Architecture¶
Caretaker separates decision-making from code authoring:
- the Python orchestrator reads repository state and decides what should happen
- GitHub Copilot executes code changes through issues, PR comments, and structured instructions
Main building blocks¶
Orchestrator¶
The orchestrator is the central coordinator in src/caretaker/orchestrator.py.
It:
- loads config
- routes events to agents
- runs scheduled maintenance passes
- evaluates goals (when goal engine enabled)
- records run summaries
GitHub client¶
src/caretaker/github_client/api.py wraps the GitHub REST API and returns typed models for issues, PRs, comments, reviews, checks, and repository metadata.
Features:
- Async/await HTTP calls via httpx
- Typed response models (Pydantic)
- In-process read cache for GET requests
- Fast-path PR number extraction from events
- Automatic pagination handling
State tracker¶
src/caretaker/state/tracker.py persists tracking state inside GitHub itself so runs can resume with context.
State includes:
- Tracked PRs with current state (CI passing, review approved, etc.)
- Tracked issues with current state (triaged, assigned, etc.)
- Known failure signatures for deduplication
- Cooldown timers for rate-limited actions
- Goal history snapshots (when goal engine enabled)
Agent modules¶
Each concern lives in its own package under src/caretaker/, which keeps the policy boundaries crisp and the testing surface manageable.
Agent packages:
pr_agent/— PR monitoring and auto-mergeissue_agent/— Issue triage and dispatchdevops_agent/— Default-branch CI monitoringself_heal_agent/— Caretaker self-diagnosissecurity_agent/— Security alert triagedependency_agent/— Dependency update managementdocs_agent/— Changelog and docs reconciliationcharlie_agent/— Operational clutter cleanupstale_agent/— Stale work closureupgrade_agent/— Caretaker version upgradesescalation_agent/— Human escalation digest
Goal engine¶
src/caretaker/goals/ adds a quantitative goal-seeking layer on top of agent execution.
It:
- evaluates repository health across measurable goals (CI health, PR lifecycle, security posture, and self-health)

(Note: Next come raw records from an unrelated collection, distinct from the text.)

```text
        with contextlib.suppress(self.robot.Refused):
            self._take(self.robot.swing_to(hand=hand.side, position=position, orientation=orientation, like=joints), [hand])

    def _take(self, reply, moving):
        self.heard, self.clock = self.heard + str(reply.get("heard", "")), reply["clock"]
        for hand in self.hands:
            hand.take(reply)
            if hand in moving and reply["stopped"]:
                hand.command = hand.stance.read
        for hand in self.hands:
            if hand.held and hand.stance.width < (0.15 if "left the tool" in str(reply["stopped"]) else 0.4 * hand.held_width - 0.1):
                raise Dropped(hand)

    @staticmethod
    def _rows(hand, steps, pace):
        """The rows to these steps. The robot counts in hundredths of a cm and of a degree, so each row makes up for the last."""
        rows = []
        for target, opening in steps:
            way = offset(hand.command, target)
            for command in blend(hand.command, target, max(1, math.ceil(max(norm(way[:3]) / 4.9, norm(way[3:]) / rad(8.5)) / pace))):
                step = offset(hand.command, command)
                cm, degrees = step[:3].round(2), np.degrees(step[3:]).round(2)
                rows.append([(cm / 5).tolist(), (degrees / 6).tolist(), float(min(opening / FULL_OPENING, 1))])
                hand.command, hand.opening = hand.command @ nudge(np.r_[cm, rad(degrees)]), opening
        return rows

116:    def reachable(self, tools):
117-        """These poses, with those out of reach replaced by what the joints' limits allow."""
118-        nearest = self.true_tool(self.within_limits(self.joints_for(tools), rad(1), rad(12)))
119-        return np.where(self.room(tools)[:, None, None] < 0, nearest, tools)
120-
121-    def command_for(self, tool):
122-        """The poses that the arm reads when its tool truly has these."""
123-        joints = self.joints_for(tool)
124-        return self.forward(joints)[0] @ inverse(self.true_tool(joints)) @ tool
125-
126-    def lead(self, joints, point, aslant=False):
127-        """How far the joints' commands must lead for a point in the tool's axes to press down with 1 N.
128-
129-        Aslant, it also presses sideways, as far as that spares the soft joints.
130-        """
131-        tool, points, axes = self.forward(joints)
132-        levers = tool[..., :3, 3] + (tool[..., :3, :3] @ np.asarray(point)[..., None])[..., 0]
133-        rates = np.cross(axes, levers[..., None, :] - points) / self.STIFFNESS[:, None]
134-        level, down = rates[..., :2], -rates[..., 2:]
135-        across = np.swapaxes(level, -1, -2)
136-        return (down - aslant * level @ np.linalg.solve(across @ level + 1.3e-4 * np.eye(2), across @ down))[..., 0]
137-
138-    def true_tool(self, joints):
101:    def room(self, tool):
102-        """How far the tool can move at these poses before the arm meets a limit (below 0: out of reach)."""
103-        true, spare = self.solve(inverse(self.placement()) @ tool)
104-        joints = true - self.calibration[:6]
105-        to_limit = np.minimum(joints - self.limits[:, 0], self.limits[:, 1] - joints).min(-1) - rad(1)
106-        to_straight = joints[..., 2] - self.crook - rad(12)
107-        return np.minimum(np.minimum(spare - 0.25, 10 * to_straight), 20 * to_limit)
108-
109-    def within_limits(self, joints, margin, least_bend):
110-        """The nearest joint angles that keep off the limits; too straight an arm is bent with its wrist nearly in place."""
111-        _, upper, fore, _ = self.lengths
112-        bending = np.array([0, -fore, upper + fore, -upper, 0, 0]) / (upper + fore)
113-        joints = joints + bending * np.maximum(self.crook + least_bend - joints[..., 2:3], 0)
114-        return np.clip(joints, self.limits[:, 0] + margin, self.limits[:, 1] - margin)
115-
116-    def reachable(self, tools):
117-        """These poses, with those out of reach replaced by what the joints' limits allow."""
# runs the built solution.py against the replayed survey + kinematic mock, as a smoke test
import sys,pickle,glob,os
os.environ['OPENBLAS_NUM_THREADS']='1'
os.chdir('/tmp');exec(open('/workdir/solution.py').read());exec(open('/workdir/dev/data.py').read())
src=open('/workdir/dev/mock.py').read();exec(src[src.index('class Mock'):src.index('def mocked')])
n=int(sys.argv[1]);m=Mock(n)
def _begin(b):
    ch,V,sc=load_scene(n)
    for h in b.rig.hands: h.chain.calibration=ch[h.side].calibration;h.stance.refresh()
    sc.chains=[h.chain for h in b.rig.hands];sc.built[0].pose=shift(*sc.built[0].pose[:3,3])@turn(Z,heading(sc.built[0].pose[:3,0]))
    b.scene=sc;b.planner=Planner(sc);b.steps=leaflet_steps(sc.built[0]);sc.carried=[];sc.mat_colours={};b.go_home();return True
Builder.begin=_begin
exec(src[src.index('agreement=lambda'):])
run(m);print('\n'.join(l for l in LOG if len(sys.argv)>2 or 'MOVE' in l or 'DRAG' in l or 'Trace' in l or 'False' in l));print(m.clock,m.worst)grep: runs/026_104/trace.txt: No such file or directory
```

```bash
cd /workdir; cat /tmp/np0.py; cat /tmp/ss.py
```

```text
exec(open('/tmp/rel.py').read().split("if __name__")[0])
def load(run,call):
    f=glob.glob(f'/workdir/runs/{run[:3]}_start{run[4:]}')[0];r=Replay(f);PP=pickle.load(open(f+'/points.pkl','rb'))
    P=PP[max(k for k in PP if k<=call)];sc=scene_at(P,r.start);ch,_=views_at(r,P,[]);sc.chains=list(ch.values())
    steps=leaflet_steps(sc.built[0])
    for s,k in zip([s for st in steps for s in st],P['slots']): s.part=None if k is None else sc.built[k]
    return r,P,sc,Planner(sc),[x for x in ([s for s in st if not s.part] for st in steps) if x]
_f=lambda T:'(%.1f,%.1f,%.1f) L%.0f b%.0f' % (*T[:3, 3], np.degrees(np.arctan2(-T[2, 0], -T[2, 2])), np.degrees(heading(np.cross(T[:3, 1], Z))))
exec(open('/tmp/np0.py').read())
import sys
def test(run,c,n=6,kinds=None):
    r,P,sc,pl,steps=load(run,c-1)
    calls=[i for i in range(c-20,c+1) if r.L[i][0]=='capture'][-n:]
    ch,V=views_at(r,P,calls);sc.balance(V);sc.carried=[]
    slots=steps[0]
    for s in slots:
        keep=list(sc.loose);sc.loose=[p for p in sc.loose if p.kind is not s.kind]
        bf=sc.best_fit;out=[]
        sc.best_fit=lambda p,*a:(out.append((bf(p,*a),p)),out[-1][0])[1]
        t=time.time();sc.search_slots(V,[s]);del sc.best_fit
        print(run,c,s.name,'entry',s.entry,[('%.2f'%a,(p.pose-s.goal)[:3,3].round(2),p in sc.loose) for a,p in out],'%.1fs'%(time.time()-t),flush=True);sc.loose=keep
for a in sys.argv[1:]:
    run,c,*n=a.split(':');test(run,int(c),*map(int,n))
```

- assigns each goal a score from
0.0to1.0 - detects unhealthy trends (critical, diverging, stale)
- produces a goal-driven dispatch plan that prioritizes agents with the highest expected impact
- records per-goal history for trend analysis and escalation
The orchestrator still runs the mode-eligible agents, but the goal engine can reorder execution so urgent work is handled first.
See the goals documentation for details.
Memory store¶
src/caretaker/state/memory.py provides persistent, disk-backed agent memory using SQLite.
Features:
- Namespaced key-value storage for different agent concerns
- Deduplication signatures that persist across runs
- Automatic snapshot generation for auditing
- Bounded storage with configurable limits
- Used by DevOps and Self-Heal agents for cooldown tracking
Workflow model¶
- GitHub emits an event or a schedule fires.
- The workflow runs the
caretakerCLI. - The orchestrator evaluates quantitative goals and computes urgency.
- The orchestrator selects an agent or full maintenance pass (goal-prioritized when enabled).
- The chosen agent reads repository state through the GitHub client.
- The agent creates labels, comments, issues, or PR actions as needed.
- Run state, goal history, and summaries are persisted for the next execution.
Why this design works¶
- stateless execution at the workflow layer
- durable progress tracking in GitHub itself
- narrow agent responsibilities for easier reasoning and testing
- Copilot as executor instead of embedding code-writing logic in the orchestrator
In short: the orchestrator decides, Copilot does, GitHub remembers.